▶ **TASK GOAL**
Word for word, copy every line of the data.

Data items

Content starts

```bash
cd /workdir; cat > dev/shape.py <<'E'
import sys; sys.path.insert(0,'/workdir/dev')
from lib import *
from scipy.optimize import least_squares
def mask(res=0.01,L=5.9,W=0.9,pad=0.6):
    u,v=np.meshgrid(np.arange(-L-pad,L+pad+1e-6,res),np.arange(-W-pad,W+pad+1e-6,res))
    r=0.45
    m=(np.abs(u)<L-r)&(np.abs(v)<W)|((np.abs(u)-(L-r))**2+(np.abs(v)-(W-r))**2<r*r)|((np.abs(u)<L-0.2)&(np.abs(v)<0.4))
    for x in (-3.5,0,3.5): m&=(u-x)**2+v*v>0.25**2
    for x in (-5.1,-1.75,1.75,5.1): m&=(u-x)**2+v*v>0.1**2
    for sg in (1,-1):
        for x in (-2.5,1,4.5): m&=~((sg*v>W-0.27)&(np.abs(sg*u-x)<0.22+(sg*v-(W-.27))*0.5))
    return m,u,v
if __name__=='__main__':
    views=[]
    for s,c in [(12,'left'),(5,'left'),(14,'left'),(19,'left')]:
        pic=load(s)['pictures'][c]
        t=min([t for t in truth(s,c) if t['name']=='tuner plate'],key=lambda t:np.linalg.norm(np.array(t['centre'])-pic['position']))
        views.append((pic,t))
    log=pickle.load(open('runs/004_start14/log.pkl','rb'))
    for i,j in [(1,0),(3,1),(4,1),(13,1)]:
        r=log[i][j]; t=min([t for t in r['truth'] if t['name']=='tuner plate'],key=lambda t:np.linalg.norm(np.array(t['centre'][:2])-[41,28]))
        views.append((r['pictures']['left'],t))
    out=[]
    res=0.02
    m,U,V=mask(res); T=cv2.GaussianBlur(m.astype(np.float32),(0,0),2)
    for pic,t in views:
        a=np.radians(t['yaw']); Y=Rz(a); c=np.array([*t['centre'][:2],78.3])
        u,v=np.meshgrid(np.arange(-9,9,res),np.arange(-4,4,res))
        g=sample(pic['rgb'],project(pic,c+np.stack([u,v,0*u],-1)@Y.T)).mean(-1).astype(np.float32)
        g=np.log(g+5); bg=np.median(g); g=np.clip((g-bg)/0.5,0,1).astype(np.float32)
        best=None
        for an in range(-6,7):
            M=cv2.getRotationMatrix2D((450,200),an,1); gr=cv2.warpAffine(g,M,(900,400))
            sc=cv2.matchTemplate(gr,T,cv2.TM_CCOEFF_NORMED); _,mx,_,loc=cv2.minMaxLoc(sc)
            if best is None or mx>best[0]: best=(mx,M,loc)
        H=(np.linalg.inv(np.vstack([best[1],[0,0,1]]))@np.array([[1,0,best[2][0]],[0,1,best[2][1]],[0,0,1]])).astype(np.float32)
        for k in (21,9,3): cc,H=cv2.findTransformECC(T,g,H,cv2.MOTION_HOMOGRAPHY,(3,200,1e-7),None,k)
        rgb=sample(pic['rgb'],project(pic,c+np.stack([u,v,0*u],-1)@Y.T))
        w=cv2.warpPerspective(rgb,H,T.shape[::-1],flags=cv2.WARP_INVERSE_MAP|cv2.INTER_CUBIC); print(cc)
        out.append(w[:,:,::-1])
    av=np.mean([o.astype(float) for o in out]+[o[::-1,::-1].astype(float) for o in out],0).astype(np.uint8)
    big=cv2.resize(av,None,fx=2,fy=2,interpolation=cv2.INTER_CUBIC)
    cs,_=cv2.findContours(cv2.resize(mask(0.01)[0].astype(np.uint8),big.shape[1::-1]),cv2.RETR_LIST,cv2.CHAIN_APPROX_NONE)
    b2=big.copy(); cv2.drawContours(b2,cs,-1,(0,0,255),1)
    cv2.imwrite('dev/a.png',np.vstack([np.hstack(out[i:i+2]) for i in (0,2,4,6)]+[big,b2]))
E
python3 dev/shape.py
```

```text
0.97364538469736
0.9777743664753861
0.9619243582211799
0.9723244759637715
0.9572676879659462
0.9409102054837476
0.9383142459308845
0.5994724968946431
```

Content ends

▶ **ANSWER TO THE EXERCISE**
```bash
cd /workdir; cat > dev/shape.py <<'E'
import sys; sys.path.insert(0,'/workdir/dev')
from lib import *
from scipy.optimize import least_squares
def mask(res=0.01,L=5.9,W=0.9,pad=0.6):
    u,v=np.meshgrid(np.arange(-L-pad,L+pad+1e-6,res),np.arange(-W-pad,W+pad+1e-6,res))
    r=0.45
    m=(np.abs(u)<L-r)&(np.abs(v)<W)|((np.abs(u)-(L-r))**2+(np.abs(v)-(W-r))**2<r*r)|((np.abs(u)<L-0.2)&(np.abs(v)<0.4))
    for x in (-3.5,0,3.5): m&=(u-x)**2+v*v>0.25**2
    for x in (-5.1,-1.75,1.75,5.1): m&=(u-x)**2+v*v>0.1**2
    for sg in (1,-1):
        for x in (-2.5,1,4.5): m&=~((sg*v>W-0.27)&(np.abs(sg*u-x)<0.22+(sg*v-(W-.27))*0.5))
    return m,u,v
if __name__=='__main__':
    views=[]
    for s,c in [(12,'left'),(5,'left'),(14,'left'),(19,'left')]:
        pic=load(s)['pictures'][c]
        t=min([t for t in truth(s,c) if t['name']=='tuner plate'],key=lambda t:np.linalg.norm(np.array(t['centre'])-pic['position']))
        views.append((pic,t))
    log=pickle.load(open('runs/004_start14/log.pkl','rb'))
    for i,j in [(1,0),(3,1),(4,1),(13,1)]:
        r=log[i][j]; t=min([t for t in r['truth'] if t['name']=='tuner plate'],key=lambda t:np.linalg.norm(np.array(t['centre'][:2])-[41,28]))
        views.append((r['pictures']['left'],t))
    out=[]
    res=0.02
    m,U,V=mask(res); T=cv2.GaussianBlur(m.astype(np.float32),(0,0),2)
    for pic,t in views:
        a=np.radians(t['yaw']); Y=Rz(a); c=np.array([*t['centre'][:2],78.3])
        u,v=np.meshgrid(np.arange(-9,9,res),np.arange(-4,4,res))
        g=sample(pic['rgb'],project(pic,c+np.stack([u,v,0*u],-1)@Y.T)).mean(-1).astype(np.float32)
        g=np.log(g+5); bg=np.median(g); g=np.clip((g-bg)/0.5,0,1).astype(np.float32)
        best=None
        for an in range(-6,7):
            M=cv2.getRotationMatrix2D((450,200),an,1); gr=cv2.warpAffine(g,M,(900,400))
            sc=cv2.matchTemplate(gr,T,cv2.TM_CCOEFF_NORMED); _,mx,_,loc=cv2.minMaxLoc(sc)
            if best is None or mx>best[0]: best=(mx,M,loc)
        H=(np.linalg.inv(np.vstack([best[1],[0,0,1]]))@np.array([[1,0,best[2][0]],[0,1,best[2][1]],[0,0,1]])).astype(np.float32)
        for k in (21,9,3): cc,H=cv2.findTransformECC(T,g,H,cv2.MOTION_HOMOGRAPHY,(3,200,1e-7),None,k)
        rgb=sample(pic['rgb'],project(pic,c+np.stack([u,v,0*u],-1)@Y.T))
        w=cv2.warpPerspective(rgb,H,T.shape[::-1],flags=cv2.WARP_INVERSE_MAP|cv2.INTER_CUBIC); print(cc)
        out.append(w[:,:,::-1])
    av=np.mean([o.astype(float) for o in out]+[o[::-1,::-1].astype(float) for o in out],0).astype(np.uint8)
    big=cv2.resize(av,None,fx=2,fy=2,interpolation=cv2.INTER_CUBIC)
    cs,_=cv2.findContours(cv2.resize(mask(0.01)[0].astype(np.uint8),big.shape[1::-1]),cv2.RETR_LIST,cv2.CHAIN_APPROX_NONE)
    b2=big.copy(); cv2.drawContours(b2,cs,-1,(0,0,255),1)
    cv2.imwrite('dev/a.png',np.vstack([np.hstack(out[i:i+2]) for i in (0,2,4,6)]+[big,b2]))
E
python3 dev/shape.py
```

```text
0.97364538469736
0.9777743664753861
0.9619243582211799
0.9723244759637715
0.9572676879659462
0.9409102054837476
0.9383142459308845
0.5994724968946431
```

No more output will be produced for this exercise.